East Ridge of the Douglas Boulder

East Ridge of the Douglas Boulder

East Ridge of the Douglas Boulder

Second Pitch of the East Ridge

On Monday, team West Coast made another mass ascent, this time of the brilliant NE Buttress, which I still think is one of my favourite routes of its grade in the UK. The lack of consolidation made the climbing a bit trickier, but still great fun and was thoroughly enjoyed by all. The Mantrap was fairly dry and didn’t pose too much of a hurdle, however, the 40 Foot Corner above was a bit more awkward, with very little useful snow, ice or gear.

NE Buttress CIC Hut Week

On NE Buttress

 

NE Buttress CIC Hut Week

40 Ft Corner

 

NE Buttress CIC Hut Week

Steve on the 40 Ft Corner

Tuesday saw Steve, Simon and I climbing the first icy pitch of Wendigo, on Creag Coire na Ciste. There was just enough ice to make for a secure and fun pitch. We did consider traversing into Central Gully R/H, but having not climbed the inviting mixed pitches of Wendigo before, we continued up the route. None of us were disappointed by the brilliantly absorbing and exposed climbing that makes a rising traverse to the final snow bowl and summit plateau. Meanwhile, further along Creag Coire na Ciste, Mark, Neil and Michael had fun on Lost The Place.

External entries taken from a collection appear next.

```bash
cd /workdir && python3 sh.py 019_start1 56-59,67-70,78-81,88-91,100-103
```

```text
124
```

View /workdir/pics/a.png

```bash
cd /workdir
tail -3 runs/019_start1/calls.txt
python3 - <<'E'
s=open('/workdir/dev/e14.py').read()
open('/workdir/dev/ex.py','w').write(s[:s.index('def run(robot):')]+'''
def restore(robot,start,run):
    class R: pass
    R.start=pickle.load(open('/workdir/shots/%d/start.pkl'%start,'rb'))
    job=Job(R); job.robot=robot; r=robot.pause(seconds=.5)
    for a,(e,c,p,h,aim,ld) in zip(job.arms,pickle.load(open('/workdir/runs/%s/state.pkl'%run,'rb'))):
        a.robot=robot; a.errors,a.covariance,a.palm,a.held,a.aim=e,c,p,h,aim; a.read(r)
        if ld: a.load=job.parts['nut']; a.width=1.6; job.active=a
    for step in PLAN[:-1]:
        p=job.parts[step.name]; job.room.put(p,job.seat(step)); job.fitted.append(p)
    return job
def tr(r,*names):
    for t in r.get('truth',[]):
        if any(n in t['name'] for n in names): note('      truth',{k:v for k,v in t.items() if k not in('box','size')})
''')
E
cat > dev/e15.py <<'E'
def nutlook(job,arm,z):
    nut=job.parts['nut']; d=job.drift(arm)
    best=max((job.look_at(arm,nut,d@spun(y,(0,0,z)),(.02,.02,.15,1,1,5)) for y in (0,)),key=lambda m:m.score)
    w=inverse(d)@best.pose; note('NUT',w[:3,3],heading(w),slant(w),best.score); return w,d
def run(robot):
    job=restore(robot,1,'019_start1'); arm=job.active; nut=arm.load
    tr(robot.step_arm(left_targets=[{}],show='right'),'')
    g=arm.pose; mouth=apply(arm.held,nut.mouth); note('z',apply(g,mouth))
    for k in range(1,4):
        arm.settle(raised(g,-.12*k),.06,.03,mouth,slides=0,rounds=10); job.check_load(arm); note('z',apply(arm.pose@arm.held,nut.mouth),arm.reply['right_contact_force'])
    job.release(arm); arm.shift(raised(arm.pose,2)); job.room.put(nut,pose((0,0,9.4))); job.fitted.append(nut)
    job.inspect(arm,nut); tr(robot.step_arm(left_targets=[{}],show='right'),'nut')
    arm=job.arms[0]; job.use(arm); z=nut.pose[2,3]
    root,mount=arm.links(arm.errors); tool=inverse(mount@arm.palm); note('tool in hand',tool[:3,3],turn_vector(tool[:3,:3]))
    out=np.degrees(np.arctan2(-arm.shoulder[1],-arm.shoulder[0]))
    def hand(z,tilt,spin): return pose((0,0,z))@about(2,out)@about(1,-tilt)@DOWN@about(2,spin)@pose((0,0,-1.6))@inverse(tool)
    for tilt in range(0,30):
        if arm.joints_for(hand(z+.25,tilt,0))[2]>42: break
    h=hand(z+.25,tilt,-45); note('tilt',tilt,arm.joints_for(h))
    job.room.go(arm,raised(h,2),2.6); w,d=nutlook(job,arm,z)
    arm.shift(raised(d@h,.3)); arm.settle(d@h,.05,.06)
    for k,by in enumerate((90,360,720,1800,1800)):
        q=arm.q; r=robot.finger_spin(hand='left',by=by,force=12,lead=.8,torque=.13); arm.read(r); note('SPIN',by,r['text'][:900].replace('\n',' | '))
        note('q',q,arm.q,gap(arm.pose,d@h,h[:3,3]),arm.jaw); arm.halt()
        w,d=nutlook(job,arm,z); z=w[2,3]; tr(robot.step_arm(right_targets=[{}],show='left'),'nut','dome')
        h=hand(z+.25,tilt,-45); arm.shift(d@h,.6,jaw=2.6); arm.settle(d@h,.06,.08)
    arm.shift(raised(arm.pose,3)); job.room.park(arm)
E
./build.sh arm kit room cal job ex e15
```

Wendigo CIC Hut Week Ben Nevis

Wendigo

 

Wendigo CIC Hut Week

Wendigo

With the winds due to pick up on Wednesday afternoon, we all opted for a quick hit. Mark, Steve and Simon climbed the SW Ridge of the Douglas Boulder, whilst Michael and I climbed Jacknife to then join the SW Ridge. I had forgotten how good the main pitch of Jacknife was, having last climbed it in 2011. Sure enough, as we were descending the East Gully of the Douglas Boulder, the winds picked up and the temperature rose.

Jacknife CIC Hut Week

Looking up Jacknife

 

Jacknife CIC Hut Week

Wild weather whilst on Jacknife

 

Jacknife, CIC Hut Week

Looking down the main pitch of Jacknife

 

Jacknife CIC Hut Week

SW Ridge, having climbed Jacknife

 

SW Ridge of the Douglas Boulder

Abseiling off the Douglas Boulder

Thursday morning brought with it a degree of uncertainty, due to the thaw from the previous day and night, so to play it safe, we decided to all go for Tower Ridge and to let things settle down during the day. However, whilst gearing up at the foot of the East Gully of the Douglas Boulder, I did wonder whether the thaw might have caused the snow to become a bit more dense and therefore provide good footholds on the more difficult pitches of Observatory Ridge. With there only really being one way to find out, Michael and I soon found ourselves part way up the long and sustained Observatory Ridge. My theory applied to the first pitch or so of the ridge, thereafter, the thaw hadn’t really affected the snow and it was a case of clearing a lot of it from the ledges to uncover tiny ledges for crampons and to dig around for usable axe placements. Observatory Ridge is renown for being tough in these conditions, and I certainly can’t deny that it was hard work (but still enjoyable), but we both kept our foot down, and ploughed our way up. Above the difficulties, with still plenty of climbing still to go, a French couple, who were also staying at the hut, overtook us, and put in a welcome track up the final pitches of Zero Gully, which was largely full of soft-ish snow, with a couple of icy steps. Meanwhile, Steve and Simon enjoyed their day on Tower Ridge with Mark.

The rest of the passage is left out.